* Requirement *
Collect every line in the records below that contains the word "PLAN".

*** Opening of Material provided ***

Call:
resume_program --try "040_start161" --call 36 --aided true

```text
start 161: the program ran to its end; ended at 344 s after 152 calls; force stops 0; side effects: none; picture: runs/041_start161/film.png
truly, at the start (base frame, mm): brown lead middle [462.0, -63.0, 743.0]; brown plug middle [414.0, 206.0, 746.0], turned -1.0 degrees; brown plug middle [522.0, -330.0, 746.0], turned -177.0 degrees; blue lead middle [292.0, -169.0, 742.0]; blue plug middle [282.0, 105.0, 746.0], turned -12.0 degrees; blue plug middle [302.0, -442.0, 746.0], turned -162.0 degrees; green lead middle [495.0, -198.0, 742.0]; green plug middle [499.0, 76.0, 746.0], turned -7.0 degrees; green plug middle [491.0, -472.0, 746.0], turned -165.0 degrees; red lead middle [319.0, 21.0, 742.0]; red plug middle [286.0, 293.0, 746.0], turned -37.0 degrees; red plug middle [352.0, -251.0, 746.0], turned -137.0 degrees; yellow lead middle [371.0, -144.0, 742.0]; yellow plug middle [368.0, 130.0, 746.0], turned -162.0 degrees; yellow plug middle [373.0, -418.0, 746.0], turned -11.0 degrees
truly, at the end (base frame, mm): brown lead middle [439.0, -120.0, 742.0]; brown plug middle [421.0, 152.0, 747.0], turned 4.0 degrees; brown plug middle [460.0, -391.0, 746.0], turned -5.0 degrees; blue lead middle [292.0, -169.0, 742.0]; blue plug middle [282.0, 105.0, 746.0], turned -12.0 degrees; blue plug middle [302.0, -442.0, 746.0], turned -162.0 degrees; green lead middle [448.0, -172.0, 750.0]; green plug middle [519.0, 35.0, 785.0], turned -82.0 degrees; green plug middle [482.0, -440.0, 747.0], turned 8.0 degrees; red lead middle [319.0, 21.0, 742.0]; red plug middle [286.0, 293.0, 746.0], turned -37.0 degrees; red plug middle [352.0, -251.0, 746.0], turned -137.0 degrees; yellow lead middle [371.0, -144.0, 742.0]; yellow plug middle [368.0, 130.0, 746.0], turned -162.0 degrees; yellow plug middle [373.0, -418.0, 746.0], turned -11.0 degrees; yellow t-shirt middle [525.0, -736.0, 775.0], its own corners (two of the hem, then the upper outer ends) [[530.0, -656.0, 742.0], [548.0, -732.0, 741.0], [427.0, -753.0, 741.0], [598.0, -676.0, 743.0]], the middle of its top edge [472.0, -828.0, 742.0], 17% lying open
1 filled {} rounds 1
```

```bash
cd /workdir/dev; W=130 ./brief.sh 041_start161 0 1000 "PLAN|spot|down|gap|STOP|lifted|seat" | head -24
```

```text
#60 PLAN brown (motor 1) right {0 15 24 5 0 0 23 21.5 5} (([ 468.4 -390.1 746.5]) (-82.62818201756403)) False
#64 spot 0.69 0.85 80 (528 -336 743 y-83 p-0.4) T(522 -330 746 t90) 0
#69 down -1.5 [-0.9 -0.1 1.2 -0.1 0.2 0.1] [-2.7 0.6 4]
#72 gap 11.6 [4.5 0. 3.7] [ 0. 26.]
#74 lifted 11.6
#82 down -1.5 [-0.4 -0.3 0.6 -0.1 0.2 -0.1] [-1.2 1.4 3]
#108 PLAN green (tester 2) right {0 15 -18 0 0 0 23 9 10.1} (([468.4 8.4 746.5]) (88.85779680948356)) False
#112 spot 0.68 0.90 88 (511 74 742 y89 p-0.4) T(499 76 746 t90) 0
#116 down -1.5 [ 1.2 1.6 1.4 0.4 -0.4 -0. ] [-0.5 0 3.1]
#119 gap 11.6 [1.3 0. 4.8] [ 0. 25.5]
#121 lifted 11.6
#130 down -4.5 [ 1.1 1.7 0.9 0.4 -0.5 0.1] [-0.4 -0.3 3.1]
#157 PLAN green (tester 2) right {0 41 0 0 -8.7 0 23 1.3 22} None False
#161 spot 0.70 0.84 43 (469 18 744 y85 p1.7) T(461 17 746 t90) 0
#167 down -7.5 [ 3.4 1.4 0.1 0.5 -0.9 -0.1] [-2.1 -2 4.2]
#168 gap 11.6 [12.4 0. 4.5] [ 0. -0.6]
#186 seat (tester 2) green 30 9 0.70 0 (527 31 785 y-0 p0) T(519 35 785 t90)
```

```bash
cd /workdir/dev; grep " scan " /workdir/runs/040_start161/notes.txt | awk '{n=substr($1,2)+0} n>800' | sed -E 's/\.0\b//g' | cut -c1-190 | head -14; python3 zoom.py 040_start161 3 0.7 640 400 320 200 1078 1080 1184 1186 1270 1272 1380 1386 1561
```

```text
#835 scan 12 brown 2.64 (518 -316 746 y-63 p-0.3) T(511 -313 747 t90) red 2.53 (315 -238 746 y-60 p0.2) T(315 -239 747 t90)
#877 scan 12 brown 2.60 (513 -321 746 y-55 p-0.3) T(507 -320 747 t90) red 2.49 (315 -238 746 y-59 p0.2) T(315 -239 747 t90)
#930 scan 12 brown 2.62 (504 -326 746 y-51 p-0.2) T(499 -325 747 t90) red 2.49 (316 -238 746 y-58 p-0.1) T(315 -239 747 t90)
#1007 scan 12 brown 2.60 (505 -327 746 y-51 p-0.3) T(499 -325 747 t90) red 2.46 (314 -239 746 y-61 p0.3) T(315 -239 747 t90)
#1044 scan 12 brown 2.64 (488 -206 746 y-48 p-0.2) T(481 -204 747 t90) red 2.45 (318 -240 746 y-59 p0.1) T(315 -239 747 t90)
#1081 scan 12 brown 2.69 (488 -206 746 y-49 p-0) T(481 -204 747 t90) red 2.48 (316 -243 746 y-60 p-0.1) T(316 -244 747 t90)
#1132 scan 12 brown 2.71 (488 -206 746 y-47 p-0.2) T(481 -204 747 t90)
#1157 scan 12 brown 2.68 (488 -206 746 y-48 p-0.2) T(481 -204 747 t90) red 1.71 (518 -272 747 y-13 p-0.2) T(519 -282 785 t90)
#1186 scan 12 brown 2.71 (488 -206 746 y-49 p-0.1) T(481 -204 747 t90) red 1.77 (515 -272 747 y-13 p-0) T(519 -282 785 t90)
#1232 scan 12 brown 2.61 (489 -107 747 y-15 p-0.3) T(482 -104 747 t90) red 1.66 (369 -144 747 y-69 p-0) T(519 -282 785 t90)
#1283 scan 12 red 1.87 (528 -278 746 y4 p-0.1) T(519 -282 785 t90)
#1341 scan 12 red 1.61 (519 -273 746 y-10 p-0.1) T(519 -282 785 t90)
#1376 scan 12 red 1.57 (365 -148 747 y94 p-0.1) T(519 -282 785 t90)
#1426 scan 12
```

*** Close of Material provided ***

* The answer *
cd /workdir/dev; W=130 ./brief.sh 041_start161 0 1000 "PLAN|spot|down|gap|STOP|lifted|seat" | head -24
#60 PLAN brown (motor 1) right {0 15 24 5 0 0 23 21.5 5} (([ 468.4 -390.1 746.5]) (-82.62818201756403)) False
#108 PLAN green (tester 2) right {0 15 -18 0 0 0 23 9 10.1} (([468.4 8.4 746.5]) (88.85779680948356)) False
#157 PLAN green (tester 2) right {0 41 0 0 -8.7 0 23 1.3 22} None False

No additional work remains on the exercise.